Building pitchers is hard work that often comes without a quick reward.. Severino's only 22, but he's been in the Yankees organization since he was 17, and has been on the big league radar since he lit up rookie ball at 18 in 2012. It feels like he should be a finished product by now. That's why the temptation is strong to send him down to "work it out" against minor league hitters...to "get his confidence back", "preserve his value" and all that. It's the easier answer when things don't go perfectly. Just like it was easier to move Joba Chamberlain to the pen when the Yankees needed a bridge to Mariano in 2007. Just like it was easier to move Hughes there when he struggled in 2008 and 2009. The tougher choice is to give Severino a real opportunity to straighten out his command problems, even it that means grimacing every time he takes the mound for a while.

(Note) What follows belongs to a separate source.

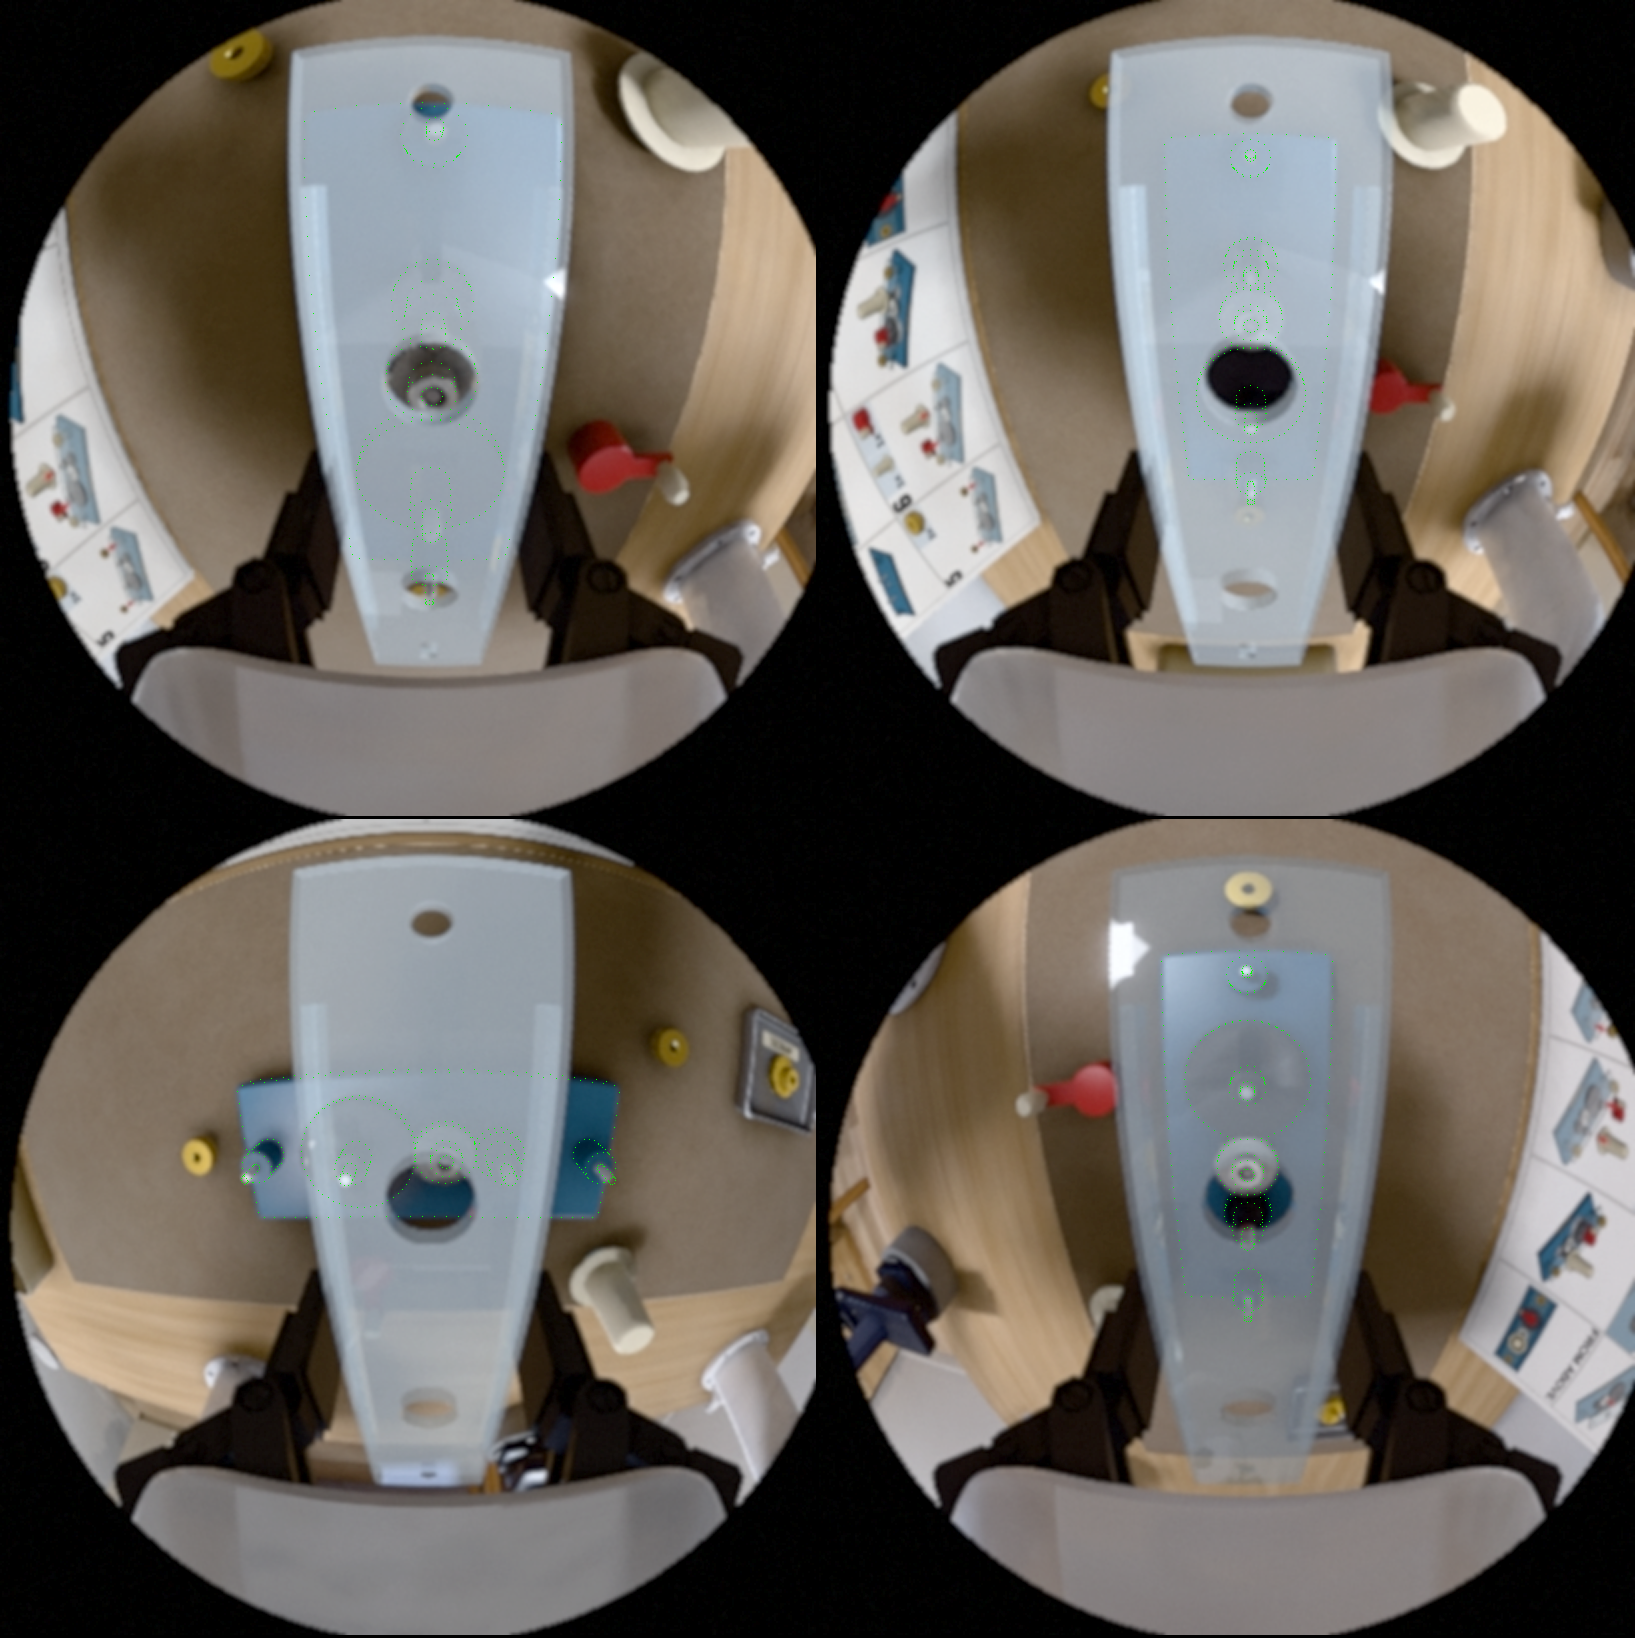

Early-career struggles for really good pitchers aren't a rule, but they're common enough to not be an exception, either. Many of the game's best starters today were great from day one, but not all. Both 2015 Cy Young winners were actually pretty bad early on. Jake Arrieta's first season was an 18-start, 4.76 ERA Baltimore flop, where he struck out fewer than five batters per nine. Dallas Keuchel was a nightmare in 2012 with a 5.27 ERA and 1.55 WHIP in 16 starts, and not much better in 2013 - 5.15 and 1.54 in 22. A glance at 2016's pitching leader boards reveals several other now-stars who bombed at times–Johnny Cueto, Gio Gonzalez, Jon Lester. The Mariners are reaping the rewards now from letting Taijuan Walker start 29 games last year despite the 6.18 ERA he sported at the end of May.
What Yankees fans need to remember is you can't have it both ways. You can't on the one hand knock the organization for not developing pitching, and on the other call for a young pitcher's head after a septet of barely watchable starts. Yes, it would be fantastic if Severino had picked up right where he left off in 2015–though he did benefit from a low BABIP–and was throwing like a number two starter. The fact that he isn't doesn't give the Yankees permission to cut and run. Severino has a lot more to learn in the majors than at Triple-A, where he can miss spots and still get outs. If there's really a long-term plan that involves brewing pitching from scratch, now's a good time to prove it.
The counter-point is that the Yankees are currently trying to claw their way back into the AL East race. Seeing one of your starters get torched every time out isn't helpful to that pursuit. Baseball is the sport whose rules best let you develop and contend at the same time, but that's not always an easy balance to find, particularly when you're a fringe contender to begin with. No matter how deeply they're committed to him, the Yankees can't let Severino represent a pre-determined loss once every five days.
Luckily that "pre-determined loss" thing is a bit of an exaggeration. Yes, the 0-7 record in Severino's starts is hard to look at, but he isn't the only one to blame for it. In five of his seven outings, he's allowed four runs or less. Only two of those were quality starts, and only one was actually good, but five innings-three runs, six plus innings-four runs are enough for a team with an elite bullpen, that actually scores runs, to win. The Yankees scored one run or less in six of Severino's games. In the lone outlier, they scored three.
As Joe Girardi has repeatedly insisted, Severino's issues are with command, particularly with command within the strike zone, not with stuff. He's averaging 95.4 on his fastball, which is right where he was last year. So there is hope. His teammates just need to do a better job of picking him up so that he gets the chance to correct himself.